Há
pessoas que têm vergonha de viver: são os tímidos, entre os quais
me incluo. Desculpem, por exemplo, estar tomando lugar no espaço.
Desculpem eu ser eu. Quero ficar só! grita a alma do tímido que só
se liberta na solidão. Contraditoriamente quer o quente aconchego
das pessoas. Vai, Carlos, vai ser gauche na vida. (Não sei se
estou citando Drummond do modo certo, escrevo de cor.)
E
para pedir aumento de salário – a tortura. Como começar?

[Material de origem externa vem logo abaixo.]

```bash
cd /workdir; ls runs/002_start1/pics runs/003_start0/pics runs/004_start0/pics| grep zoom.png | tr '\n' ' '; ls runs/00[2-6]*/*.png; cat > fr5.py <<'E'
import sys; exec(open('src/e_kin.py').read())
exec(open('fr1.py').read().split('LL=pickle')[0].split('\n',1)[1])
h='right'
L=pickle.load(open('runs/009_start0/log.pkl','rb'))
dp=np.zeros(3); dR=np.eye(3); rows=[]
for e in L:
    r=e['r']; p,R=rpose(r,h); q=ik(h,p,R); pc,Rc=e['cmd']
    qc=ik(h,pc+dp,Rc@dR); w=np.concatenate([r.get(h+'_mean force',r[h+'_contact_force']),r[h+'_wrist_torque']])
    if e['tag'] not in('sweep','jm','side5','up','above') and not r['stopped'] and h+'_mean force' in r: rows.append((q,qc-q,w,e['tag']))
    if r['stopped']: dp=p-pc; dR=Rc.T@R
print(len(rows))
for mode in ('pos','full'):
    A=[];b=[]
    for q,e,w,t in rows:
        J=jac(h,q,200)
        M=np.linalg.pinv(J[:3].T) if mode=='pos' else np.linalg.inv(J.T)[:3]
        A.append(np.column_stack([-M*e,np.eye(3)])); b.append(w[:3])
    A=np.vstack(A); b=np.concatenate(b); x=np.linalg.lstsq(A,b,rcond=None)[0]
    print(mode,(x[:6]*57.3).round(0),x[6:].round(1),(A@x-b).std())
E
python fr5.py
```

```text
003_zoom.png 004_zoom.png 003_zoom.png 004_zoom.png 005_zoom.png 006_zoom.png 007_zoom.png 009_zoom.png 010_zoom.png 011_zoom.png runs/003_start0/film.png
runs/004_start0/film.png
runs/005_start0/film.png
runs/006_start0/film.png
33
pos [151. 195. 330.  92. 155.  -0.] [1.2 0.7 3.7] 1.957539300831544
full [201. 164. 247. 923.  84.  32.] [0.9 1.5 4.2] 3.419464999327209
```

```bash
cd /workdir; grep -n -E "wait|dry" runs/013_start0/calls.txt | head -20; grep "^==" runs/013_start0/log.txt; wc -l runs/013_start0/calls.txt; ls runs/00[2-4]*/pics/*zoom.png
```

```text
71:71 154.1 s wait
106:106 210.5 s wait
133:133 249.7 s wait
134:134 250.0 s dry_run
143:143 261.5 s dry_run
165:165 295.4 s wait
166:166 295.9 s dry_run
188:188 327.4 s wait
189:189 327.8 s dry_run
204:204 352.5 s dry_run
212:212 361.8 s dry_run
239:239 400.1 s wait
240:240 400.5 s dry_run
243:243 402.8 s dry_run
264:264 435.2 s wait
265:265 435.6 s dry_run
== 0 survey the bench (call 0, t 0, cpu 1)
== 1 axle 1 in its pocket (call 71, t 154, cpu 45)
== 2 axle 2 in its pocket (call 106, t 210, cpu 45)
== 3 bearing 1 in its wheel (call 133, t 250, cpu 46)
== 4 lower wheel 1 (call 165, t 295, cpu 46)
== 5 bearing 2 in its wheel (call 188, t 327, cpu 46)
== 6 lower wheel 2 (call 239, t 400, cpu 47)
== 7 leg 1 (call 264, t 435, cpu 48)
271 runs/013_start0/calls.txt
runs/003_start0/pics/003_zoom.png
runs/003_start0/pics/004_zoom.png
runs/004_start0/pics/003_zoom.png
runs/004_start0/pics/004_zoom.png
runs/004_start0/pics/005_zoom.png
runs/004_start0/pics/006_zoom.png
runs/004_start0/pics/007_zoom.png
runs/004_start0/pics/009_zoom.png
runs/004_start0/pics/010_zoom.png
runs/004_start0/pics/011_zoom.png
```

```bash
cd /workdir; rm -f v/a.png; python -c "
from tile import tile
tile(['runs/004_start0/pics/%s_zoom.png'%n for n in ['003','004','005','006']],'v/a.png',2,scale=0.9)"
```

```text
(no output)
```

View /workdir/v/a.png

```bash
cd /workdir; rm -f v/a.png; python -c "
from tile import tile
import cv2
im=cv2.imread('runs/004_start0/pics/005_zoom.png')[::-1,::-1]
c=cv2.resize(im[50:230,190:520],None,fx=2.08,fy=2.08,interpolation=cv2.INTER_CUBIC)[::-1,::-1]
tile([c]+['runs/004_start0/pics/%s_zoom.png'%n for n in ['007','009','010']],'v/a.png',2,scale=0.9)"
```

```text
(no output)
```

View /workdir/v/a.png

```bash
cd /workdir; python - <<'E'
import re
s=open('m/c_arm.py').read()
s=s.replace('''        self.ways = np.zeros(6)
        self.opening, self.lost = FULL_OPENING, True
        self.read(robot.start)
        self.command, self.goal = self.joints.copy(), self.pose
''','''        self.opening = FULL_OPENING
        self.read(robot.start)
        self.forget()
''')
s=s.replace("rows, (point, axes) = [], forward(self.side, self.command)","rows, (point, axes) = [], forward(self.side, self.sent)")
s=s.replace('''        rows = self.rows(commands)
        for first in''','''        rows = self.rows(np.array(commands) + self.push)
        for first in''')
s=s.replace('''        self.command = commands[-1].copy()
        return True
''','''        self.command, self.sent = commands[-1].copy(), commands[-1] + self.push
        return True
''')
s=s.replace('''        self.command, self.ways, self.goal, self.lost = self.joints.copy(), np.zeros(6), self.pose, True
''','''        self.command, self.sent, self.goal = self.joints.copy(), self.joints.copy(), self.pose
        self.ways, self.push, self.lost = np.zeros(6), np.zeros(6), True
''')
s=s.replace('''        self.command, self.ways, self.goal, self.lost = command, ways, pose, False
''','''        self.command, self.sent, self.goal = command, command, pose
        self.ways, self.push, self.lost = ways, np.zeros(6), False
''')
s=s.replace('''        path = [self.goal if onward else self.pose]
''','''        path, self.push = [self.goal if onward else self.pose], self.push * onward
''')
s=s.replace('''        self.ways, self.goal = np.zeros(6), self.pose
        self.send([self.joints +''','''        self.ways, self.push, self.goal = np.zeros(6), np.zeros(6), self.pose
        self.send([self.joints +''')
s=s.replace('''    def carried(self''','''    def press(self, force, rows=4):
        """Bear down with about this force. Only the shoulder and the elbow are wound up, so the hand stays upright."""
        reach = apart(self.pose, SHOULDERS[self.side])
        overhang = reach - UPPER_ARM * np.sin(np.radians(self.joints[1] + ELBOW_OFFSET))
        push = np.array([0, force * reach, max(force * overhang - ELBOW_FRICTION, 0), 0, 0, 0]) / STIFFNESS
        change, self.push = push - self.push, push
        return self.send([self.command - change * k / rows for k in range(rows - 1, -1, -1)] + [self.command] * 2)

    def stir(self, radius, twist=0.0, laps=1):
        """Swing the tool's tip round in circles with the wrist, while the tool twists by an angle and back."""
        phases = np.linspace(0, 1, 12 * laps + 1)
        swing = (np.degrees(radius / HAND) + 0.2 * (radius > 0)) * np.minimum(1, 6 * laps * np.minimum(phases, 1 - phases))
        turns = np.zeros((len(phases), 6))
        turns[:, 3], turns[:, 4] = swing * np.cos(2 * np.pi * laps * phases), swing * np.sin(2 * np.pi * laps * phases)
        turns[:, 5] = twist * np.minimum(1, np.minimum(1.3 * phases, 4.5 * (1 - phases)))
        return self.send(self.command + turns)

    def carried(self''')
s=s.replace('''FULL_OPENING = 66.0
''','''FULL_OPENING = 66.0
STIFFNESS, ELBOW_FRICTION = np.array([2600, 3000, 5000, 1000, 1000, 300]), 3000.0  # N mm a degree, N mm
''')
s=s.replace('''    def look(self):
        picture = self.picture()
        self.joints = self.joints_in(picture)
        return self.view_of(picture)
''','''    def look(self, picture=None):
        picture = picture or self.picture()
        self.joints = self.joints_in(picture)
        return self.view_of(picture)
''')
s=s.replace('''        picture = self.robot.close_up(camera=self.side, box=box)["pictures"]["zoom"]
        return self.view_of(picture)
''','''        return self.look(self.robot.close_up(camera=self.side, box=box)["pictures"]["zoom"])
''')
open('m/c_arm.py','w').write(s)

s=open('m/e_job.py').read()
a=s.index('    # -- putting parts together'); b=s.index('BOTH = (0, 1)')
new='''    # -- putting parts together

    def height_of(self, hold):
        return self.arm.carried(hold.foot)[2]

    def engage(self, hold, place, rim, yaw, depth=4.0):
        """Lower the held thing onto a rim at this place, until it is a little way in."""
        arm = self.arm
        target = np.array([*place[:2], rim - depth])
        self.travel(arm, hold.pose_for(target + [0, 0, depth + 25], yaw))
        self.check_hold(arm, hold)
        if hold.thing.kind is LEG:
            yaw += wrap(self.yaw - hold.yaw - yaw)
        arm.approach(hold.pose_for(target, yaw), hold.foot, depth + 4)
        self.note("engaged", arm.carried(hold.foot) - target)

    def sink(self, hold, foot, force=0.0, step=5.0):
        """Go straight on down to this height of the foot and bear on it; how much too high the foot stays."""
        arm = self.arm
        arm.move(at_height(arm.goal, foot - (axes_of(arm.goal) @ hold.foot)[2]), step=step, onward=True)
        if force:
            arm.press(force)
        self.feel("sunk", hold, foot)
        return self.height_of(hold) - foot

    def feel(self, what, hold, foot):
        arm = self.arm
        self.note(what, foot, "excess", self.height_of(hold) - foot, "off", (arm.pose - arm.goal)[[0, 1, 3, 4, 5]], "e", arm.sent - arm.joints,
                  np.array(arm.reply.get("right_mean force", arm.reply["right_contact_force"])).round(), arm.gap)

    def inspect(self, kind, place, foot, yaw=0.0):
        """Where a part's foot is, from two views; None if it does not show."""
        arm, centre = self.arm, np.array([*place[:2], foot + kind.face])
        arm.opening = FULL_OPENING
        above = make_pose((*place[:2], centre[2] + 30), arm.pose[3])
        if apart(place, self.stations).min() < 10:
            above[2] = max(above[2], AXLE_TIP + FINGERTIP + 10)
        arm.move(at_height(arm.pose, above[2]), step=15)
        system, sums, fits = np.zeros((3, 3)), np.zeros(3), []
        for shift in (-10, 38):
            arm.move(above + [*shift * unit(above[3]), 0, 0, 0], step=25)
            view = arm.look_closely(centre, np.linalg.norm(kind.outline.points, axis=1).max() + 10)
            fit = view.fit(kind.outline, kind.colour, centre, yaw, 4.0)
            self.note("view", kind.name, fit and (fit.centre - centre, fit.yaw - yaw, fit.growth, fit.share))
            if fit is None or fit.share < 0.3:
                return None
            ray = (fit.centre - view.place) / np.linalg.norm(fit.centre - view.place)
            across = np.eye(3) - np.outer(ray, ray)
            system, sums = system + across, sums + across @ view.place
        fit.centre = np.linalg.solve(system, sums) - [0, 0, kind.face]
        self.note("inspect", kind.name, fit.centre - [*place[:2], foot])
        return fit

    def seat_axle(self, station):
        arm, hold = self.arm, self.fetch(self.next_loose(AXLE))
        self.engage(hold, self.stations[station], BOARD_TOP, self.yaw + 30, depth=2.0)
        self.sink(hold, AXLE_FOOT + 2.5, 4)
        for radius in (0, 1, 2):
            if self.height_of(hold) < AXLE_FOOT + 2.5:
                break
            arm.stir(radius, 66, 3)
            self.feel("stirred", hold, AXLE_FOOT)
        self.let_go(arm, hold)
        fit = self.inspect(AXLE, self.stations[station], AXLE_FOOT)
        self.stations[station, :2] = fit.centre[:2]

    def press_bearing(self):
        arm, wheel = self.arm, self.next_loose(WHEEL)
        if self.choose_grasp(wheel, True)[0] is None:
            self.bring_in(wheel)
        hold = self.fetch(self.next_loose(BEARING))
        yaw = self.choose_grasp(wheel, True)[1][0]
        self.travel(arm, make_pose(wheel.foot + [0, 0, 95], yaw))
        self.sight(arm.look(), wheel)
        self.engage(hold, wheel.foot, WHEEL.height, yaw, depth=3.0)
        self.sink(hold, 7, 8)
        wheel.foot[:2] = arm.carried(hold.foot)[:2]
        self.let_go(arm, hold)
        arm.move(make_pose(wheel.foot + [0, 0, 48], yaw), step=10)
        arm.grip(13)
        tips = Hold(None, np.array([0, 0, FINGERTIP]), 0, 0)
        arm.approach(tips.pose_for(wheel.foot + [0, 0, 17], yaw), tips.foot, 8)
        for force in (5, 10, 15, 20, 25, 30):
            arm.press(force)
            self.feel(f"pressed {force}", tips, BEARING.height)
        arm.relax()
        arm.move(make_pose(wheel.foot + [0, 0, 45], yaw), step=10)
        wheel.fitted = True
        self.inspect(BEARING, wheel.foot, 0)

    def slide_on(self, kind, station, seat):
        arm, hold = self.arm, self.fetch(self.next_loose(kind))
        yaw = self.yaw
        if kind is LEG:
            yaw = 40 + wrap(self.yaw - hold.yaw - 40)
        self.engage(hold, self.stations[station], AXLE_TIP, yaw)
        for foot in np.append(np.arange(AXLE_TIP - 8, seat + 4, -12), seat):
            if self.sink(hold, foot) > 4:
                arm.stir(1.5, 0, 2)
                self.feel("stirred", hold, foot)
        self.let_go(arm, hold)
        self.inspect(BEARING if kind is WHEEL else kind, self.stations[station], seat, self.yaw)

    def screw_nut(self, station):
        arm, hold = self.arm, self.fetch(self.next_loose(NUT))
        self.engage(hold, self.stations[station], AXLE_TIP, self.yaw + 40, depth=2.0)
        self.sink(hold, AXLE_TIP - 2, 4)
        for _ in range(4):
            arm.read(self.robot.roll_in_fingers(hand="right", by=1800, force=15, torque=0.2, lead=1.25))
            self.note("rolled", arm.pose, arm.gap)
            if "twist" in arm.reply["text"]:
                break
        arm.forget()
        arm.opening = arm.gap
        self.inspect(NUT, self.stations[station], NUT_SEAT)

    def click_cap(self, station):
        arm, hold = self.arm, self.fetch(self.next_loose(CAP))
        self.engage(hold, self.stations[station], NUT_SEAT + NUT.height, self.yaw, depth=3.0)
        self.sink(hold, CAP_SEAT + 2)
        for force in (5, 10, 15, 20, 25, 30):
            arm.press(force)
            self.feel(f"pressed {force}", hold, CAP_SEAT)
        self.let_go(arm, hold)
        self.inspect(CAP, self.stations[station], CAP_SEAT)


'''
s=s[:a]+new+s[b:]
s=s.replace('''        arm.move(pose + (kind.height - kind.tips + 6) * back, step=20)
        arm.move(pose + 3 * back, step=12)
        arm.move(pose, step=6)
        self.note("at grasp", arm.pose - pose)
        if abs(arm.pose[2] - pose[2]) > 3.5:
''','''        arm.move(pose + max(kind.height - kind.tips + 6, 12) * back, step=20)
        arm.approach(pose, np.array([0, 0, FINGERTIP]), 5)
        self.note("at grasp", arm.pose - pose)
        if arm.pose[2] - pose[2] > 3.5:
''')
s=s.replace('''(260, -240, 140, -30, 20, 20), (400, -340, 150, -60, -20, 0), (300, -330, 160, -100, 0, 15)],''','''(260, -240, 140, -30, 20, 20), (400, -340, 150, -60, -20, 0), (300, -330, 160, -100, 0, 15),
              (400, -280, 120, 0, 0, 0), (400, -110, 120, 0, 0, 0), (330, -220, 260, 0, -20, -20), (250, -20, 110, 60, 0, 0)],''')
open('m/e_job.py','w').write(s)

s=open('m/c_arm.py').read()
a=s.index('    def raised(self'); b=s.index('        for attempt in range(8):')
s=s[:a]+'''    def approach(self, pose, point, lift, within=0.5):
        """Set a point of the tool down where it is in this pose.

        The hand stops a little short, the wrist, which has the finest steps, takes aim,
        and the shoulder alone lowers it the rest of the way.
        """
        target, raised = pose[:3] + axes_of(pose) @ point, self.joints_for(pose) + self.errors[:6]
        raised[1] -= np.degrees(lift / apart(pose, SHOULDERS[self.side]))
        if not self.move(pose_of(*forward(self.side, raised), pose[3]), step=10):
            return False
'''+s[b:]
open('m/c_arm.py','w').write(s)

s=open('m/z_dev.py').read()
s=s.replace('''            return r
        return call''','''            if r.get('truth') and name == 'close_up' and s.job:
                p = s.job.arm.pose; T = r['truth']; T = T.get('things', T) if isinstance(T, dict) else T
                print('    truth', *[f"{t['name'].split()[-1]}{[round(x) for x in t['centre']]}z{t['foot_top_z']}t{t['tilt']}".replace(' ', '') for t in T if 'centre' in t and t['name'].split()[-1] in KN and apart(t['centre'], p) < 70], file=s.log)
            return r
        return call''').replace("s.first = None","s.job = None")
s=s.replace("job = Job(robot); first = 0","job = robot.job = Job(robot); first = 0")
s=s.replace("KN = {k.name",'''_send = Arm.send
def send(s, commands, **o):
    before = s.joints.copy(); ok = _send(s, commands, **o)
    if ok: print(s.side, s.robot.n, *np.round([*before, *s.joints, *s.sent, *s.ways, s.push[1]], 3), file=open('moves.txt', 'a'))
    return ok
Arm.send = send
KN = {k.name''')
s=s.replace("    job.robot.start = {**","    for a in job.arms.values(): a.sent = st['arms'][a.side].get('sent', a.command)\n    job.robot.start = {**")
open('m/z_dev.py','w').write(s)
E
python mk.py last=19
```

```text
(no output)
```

Apresentar-se com fingida segurança de quem sabe quanto vale em
dinheiro – ou apresentar-se como se é, desajeitado e
excessivamente humilde.
O
que faz então? Mas é que há a grande ousadia dos tímidos. E de
repente cheio de audácia pelo aumento com um tom reivindicativo que
parece contundente. Mas logo depois, espantado, sente-se mal, julga
imerecido o aumento, fica todo infeliz.
Sempre
fui uma tímida muito ousada. Lembro-me de quando há muitos anos fui
passar férias numa grande fazenda. Ia-se de trem até uma
pequeníssima estação deserta. Donde se telefonava para a fazenda
que ficava a meia hora dali, num caminho perigosíssimo, rude e
tosco, de terra batida e estreito, aberto à beira constante de
precipícios. Telefonei para a fazenda e eles me perguntaram se
queria carro ou cavalo. Eu disse logo cavalo. E nunca tinha montado
na vida.
Foi
tudo muito dramático. Caiu uma grande chuva de tempestade furiosa e
fez-se subitamente noite fechada. Eu, montada no belo cavalo, nada
enxergava à minha frente. Mas os relâmpagos revelavam-me
verdadeiros abismos. O cavalo escorregava nos cascos molhados. E eu,
ensopada, morria de medo: sabia que corria risco de vida. Quando
finalmente cheguei à fazenda não tinha força de desmontar:
deixei-me praticamente cair nos braços do fazendeiro.
Nessa
fazenda que recebia hóspedes e que era maravilhosa com seus bichos,
sofri horrores. Só depois de uns três dias é que comecei a
conversar com os outros hóspedes e a me descontrair na hora das
refeições, pois eu tinha vergonha de comer na frente de estranhos e
muita fome.
Lá
estava um japonês que me perguntou se eu jogava xadrez. Respondi
audaciosamente que ele me ensinasse, que eu aprenderia logo e jogaria
com ele. E de repente me vi tendo que enfrentar tantas regras de jogo
e com vergonha de não aprender. Mas logo em seguida aprendi
superficialmente a jogar. Acontece que, creio eu, por puro acaso dei
um xeque-mate no japonês que não quis mais jogar comigo. Senti-me
infeliz, achava que o japonês não me perdoaria e que não gostava
de mim. Fiquei muito tímida com ele. Foi pois com enorme espanto que
o ouvi me dizer na hora da despedida, com uma delicadeza toda
oriental que não elogia na cara, o que seria sufocante para a minha
timidez. E ele disse: “Agradeço aos seus pais por terem feito
você.”
De
12 para 13 anos mudamo-nos do Recife para o Rio, a bordo de um navio
inglês. Eu não sabia ainda inglês. Mas escolhia no cardápio
ousadamente os nomes de comida mais complicados. E me via tendo de
comer, por exemplo, feijão-branco cozido na água e sal. Era o
castigo de minha desenvoltura de tímida.
E
quando eu era pequena em Recife meu encabulamento nunca me impediu de
descer do sobrado, ir para a rua, e perguntar a moleques descalços:
“Quer brincar comigo?” Às vezes me desprezavam como menina.
Com
sete anos eu mandava histórias e histórias para a seção infantil
que saía às quintas-feiras num diário. Nunca foram aceitas. E eu,
teimosa, continuava escrevendo.
Aos
nove anos escrevi uma peça de teatro em três atos, que coube dentro
de quatro folhas de um caderno. E como eu já falava de amor, escondi
a peça atrás de uma estante e depois, com medo de que a achassem e
me revelasse, infelizmente rasguei o texto. Digo infelizmente porque
tenho curiosidade do que eu achava do amor aos nove precoces anos.